The lumbar spine is responsible for forming the caudal flexible portion of the axial structure that supports the upper extremities, the head and the internal organs over a bipedal stance. The sacrum is known to act as a foundation of the spine, and the lumbar spine is responsible for supporting heavy loads in relation to the cross-sectional area. The anterior gravitational movement is resisted through the maintenance of lordosis in a neutral position. The lumbar spine doesnot have a lateral support and has significant mobility in coronal and sagittal planes. The intervertebral disk has the inner nucleus pulposus and the outer annulus fibrosis (Clarke er al., 2011). Bony projections that originate from the lumbar vertebra, including the transverse processes and spinous processes, are responsible for maintaining ligamentous and muscular connections to the segments below and above them (Cox, 2012).

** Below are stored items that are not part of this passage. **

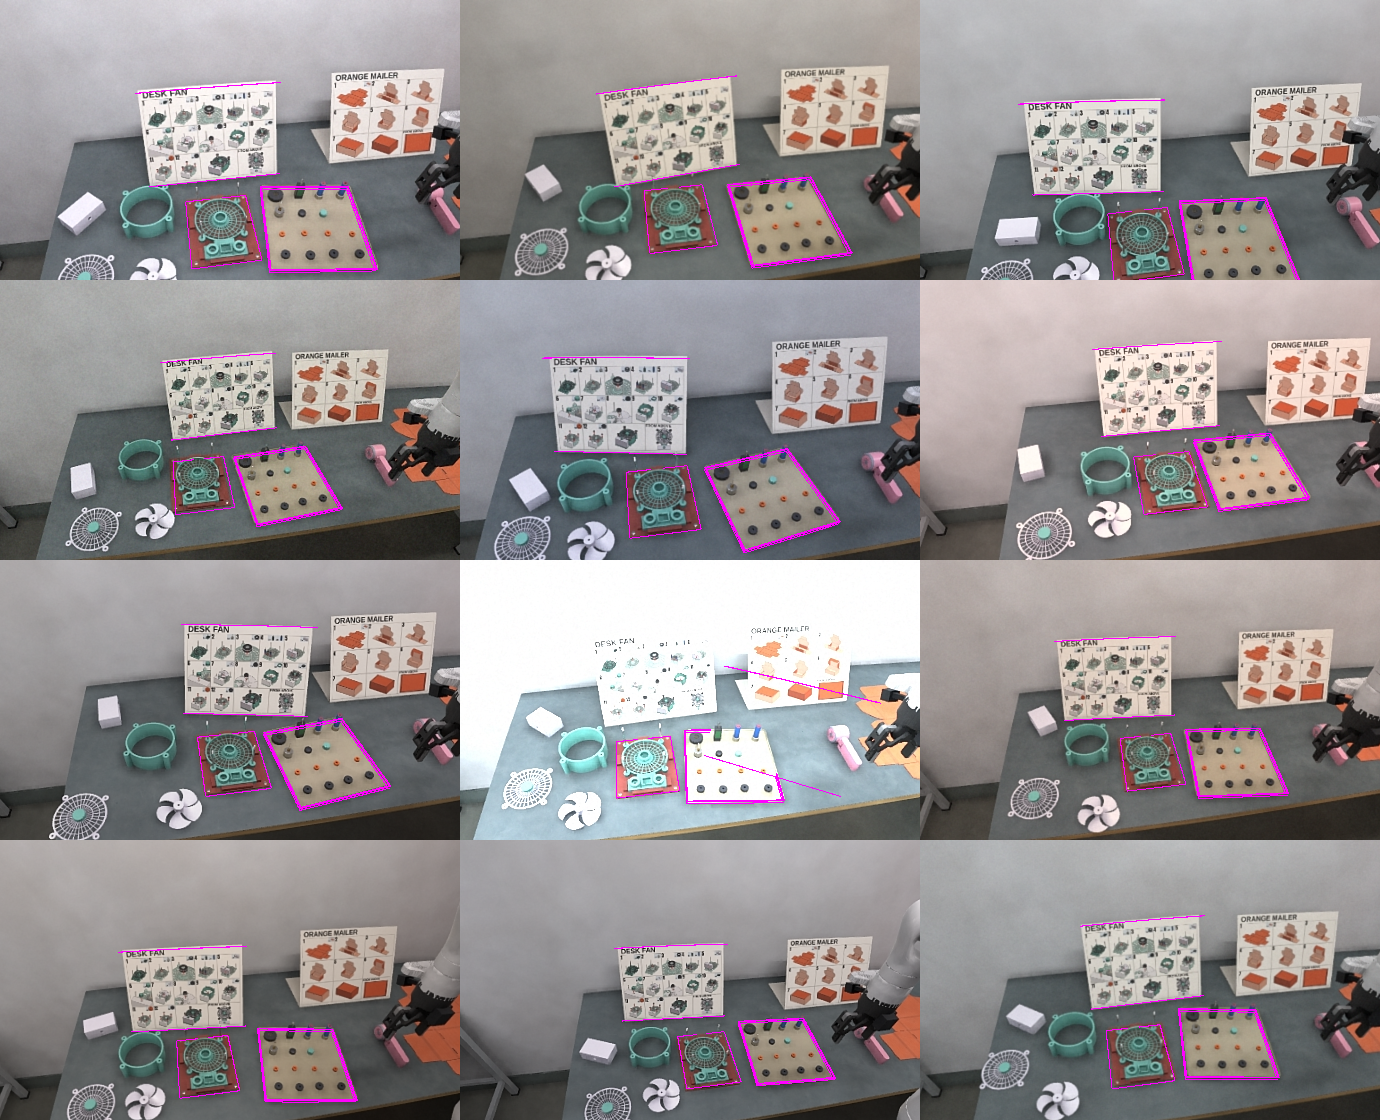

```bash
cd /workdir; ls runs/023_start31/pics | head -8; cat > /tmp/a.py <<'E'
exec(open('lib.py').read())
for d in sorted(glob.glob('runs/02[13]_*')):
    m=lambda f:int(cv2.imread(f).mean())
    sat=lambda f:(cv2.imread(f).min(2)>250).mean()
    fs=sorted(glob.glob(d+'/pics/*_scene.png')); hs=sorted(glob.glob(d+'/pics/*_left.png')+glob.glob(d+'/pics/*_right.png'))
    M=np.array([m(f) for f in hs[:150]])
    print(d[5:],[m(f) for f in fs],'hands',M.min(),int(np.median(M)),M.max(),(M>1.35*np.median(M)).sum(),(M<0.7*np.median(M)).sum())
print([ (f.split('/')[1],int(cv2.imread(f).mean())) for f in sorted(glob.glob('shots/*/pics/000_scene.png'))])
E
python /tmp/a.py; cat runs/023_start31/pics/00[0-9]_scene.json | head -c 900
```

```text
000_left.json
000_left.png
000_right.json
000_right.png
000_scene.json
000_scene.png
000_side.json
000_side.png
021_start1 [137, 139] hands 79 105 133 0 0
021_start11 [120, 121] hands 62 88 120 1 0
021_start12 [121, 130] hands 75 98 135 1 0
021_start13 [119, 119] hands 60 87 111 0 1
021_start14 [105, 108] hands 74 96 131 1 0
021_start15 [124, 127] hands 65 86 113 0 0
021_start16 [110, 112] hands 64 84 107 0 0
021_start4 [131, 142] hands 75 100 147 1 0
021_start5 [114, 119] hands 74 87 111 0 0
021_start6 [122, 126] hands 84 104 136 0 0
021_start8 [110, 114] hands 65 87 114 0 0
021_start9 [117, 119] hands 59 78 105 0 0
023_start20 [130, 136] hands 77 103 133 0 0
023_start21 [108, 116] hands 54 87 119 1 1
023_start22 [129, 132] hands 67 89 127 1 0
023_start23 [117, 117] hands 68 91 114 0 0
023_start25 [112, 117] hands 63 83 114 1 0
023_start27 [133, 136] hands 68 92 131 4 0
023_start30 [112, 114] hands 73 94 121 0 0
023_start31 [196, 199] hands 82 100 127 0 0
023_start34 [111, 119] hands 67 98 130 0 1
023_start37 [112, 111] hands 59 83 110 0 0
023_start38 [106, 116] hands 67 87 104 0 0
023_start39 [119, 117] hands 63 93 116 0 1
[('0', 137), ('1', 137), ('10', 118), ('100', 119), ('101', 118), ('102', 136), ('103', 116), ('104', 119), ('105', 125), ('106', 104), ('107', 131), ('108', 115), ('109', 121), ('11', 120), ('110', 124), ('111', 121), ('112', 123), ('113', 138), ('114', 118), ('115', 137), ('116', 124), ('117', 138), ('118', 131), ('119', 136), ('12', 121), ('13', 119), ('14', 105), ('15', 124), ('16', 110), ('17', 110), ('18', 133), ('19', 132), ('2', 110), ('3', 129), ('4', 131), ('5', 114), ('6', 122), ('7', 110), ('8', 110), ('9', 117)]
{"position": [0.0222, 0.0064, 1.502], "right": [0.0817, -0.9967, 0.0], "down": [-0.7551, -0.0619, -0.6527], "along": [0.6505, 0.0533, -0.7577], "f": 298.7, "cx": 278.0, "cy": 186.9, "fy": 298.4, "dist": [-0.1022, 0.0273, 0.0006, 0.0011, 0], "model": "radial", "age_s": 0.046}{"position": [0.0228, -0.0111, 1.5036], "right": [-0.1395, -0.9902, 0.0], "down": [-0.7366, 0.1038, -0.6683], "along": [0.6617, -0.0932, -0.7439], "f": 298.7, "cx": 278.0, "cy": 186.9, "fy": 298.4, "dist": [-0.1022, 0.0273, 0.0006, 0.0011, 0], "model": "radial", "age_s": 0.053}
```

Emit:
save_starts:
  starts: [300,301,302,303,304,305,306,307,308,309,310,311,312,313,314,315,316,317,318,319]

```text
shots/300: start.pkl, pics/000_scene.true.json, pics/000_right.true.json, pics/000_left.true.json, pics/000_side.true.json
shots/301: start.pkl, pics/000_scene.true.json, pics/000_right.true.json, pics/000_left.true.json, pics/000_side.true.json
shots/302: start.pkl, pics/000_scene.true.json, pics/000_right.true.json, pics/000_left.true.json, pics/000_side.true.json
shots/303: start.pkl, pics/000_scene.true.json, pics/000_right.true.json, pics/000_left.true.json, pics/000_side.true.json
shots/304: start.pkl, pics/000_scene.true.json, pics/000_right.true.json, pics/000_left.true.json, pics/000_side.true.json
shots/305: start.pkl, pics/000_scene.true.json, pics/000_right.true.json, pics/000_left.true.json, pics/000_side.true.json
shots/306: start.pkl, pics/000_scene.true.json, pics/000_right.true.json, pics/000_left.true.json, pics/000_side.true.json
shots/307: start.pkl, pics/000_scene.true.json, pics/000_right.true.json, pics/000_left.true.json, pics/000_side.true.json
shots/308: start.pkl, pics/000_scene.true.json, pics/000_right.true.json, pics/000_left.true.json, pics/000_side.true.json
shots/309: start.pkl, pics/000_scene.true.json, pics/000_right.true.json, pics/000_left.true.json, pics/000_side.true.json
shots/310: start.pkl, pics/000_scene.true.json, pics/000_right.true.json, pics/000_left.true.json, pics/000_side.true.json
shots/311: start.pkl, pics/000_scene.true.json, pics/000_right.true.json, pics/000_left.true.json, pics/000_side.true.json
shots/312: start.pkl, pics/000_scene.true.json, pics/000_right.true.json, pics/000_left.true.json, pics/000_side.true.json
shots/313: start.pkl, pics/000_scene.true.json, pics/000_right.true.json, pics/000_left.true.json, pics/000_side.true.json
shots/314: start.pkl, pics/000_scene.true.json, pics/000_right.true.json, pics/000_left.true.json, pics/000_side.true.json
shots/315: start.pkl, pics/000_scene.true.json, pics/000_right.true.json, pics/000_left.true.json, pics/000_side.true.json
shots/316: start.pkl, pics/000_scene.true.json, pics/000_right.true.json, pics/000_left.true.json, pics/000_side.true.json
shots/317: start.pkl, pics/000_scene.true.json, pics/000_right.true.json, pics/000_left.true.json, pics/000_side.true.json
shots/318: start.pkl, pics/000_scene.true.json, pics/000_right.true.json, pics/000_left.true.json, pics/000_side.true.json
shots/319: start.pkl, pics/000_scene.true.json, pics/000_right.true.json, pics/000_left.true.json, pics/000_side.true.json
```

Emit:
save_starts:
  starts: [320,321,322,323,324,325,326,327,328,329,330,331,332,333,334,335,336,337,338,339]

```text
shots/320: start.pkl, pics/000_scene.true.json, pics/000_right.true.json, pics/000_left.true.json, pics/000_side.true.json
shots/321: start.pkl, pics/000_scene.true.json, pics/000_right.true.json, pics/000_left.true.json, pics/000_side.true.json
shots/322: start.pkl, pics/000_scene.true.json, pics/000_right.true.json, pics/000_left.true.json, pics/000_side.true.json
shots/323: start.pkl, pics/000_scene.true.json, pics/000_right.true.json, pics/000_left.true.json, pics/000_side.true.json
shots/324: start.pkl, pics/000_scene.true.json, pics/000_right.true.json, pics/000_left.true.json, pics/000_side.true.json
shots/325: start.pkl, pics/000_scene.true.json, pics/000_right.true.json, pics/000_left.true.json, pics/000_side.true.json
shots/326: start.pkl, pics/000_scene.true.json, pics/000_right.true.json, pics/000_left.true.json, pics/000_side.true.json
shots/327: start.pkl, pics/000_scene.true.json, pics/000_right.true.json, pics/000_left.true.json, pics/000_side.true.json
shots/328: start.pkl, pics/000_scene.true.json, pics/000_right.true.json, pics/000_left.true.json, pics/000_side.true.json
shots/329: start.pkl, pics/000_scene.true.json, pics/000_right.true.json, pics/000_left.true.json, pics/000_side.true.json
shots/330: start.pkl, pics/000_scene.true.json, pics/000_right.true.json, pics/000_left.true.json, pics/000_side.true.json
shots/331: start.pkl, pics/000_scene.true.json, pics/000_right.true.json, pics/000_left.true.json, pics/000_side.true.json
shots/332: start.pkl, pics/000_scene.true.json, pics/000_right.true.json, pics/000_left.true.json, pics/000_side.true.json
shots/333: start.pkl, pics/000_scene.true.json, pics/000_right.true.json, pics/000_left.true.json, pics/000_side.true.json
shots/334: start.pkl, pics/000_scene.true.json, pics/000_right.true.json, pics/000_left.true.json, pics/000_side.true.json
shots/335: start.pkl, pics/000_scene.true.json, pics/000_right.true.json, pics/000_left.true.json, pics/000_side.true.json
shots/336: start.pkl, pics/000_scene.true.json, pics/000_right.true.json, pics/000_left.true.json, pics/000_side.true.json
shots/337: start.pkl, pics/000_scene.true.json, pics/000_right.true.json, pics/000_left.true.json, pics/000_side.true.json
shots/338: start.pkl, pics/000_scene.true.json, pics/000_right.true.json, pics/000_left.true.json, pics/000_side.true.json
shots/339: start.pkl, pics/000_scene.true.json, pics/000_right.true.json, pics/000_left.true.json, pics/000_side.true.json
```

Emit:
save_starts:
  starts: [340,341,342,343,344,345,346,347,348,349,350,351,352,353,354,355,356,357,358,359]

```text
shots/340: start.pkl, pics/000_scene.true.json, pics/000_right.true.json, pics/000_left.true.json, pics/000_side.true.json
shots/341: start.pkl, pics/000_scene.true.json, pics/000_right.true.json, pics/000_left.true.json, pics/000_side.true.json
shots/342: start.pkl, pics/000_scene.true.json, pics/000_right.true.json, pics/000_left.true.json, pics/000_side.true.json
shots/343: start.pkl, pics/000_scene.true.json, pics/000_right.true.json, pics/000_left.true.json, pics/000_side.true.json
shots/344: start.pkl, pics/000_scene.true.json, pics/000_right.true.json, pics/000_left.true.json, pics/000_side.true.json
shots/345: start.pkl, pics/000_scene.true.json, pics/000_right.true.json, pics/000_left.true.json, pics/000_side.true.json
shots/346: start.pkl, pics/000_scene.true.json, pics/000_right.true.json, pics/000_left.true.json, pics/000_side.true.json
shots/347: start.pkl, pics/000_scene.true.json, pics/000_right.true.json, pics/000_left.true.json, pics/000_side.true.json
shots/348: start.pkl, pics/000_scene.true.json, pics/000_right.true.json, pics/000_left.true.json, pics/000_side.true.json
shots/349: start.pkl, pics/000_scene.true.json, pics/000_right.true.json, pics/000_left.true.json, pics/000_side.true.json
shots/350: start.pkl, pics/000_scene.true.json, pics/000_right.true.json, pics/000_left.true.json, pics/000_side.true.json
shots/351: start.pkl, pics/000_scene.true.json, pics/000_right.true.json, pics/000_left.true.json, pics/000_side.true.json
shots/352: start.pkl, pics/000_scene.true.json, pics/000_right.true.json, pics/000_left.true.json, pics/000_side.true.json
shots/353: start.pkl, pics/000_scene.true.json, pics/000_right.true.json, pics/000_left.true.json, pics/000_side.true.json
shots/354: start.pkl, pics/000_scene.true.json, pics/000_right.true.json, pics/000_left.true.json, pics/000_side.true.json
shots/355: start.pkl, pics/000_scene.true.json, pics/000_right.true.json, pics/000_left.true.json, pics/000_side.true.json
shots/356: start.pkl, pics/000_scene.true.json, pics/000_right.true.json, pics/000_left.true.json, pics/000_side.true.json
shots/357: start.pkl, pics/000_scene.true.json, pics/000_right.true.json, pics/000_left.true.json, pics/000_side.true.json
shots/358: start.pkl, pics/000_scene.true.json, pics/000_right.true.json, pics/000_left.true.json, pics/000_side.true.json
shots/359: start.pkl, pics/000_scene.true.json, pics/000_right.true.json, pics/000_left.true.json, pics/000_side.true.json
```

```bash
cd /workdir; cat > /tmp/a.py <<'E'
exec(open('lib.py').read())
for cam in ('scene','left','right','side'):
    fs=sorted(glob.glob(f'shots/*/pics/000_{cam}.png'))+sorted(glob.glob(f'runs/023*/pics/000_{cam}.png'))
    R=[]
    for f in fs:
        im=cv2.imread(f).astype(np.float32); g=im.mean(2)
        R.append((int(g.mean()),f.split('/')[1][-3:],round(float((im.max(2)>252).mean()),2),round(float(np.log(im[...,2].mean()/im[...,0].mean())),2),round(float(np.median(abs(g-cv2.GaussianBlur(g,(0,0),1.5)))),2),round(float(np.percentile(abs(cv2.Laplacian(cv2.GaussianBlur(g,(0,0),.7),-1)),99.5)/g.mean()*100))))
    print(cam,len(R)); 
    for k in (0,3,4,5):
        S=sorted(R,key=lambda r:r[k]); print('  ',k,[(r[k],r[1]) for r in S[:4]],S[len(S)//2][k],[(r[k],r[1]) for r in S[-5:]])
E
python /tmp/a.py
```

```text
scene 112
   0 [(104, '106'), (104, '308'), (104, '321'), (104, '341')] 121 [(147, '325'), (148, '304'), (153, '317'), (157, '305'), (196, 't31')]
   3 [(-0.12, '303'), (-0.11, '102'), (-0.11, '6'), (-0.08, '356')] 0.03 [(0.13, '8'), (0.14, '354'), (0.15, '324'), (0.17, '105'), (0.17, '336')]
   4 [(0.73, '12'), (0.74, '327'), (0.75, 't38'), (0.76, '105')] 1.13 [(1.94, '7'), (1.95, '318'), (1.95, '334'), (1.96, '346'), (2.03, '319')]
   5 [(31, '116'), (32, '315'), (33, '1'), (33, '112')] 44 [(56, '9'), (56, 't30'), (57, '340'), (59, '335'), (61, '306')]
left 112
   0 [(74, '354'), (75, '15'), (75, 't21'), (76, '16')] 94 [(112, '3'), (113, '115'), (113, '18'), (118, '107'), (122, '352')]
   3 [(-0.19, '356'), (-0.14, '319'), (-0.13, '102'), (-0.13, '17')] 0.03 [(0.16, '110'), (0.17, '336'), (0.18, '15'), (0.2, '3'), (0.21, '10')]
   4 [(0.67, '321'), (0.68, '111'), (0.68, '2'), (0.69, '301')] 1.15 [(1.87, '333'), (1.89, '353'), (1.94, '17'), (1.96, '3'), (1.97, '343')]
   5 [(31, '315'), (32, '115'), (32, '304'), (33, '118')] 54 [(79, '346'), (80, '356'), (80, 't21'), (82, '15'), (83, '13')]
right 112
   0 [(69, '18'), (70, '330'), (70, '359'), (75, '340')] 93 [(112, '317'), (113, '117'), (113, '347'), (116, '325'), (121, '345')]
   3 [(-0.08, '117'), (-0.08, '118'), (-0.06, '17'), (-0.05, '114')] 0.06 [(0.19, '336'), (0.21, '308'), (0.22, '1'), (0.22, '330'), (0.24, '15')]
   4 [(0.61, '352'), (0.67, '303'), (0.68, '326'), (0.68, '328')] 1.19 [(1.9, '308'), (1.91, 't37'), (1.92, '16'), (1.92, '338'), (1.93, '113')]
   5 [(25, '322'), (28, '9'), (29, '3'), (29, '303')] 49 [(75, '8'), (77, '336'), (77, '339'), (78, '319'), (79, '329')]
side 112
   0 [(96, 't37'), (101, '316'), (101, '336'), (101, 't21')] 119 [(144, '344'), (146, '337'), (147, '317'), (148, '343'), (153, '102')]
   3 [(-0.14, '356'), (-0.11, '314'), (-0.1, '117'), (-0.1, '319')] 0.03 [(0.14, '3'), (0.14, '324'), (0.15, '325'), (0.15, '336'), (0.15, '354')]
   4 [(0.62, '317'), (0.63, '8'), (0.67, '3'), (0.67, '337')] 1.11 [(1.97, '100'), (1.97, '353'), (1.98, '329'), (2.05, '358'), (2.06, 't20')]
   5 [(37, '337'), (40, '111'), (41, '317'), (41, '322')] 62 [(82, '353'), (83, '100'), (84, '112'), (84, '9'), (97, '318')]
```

Repeated torsional and eccentric loading in combination with recurrent microtrauma leads to circumferential and radial tears in annular fibers. Certain tears lead to endplate separation, causing significant loss of nuclear nutrition and hydration. The nuclear material might migrate out of the containment due to coalescence of circumferential tears into radial tears. Under such condition, the material enters the epidural space, leading to irritation and nerve root compression. With decrease in disk height, the posterior articulations are forced to bear greater percentages of the weight distribution. Under such conditions the bone growth is known to compensate for the augmented stress for stabilizing the trijoint complex. Lower back pain is suffered under such physiological condition. The healing process is not adequate as there is poor supply of blood.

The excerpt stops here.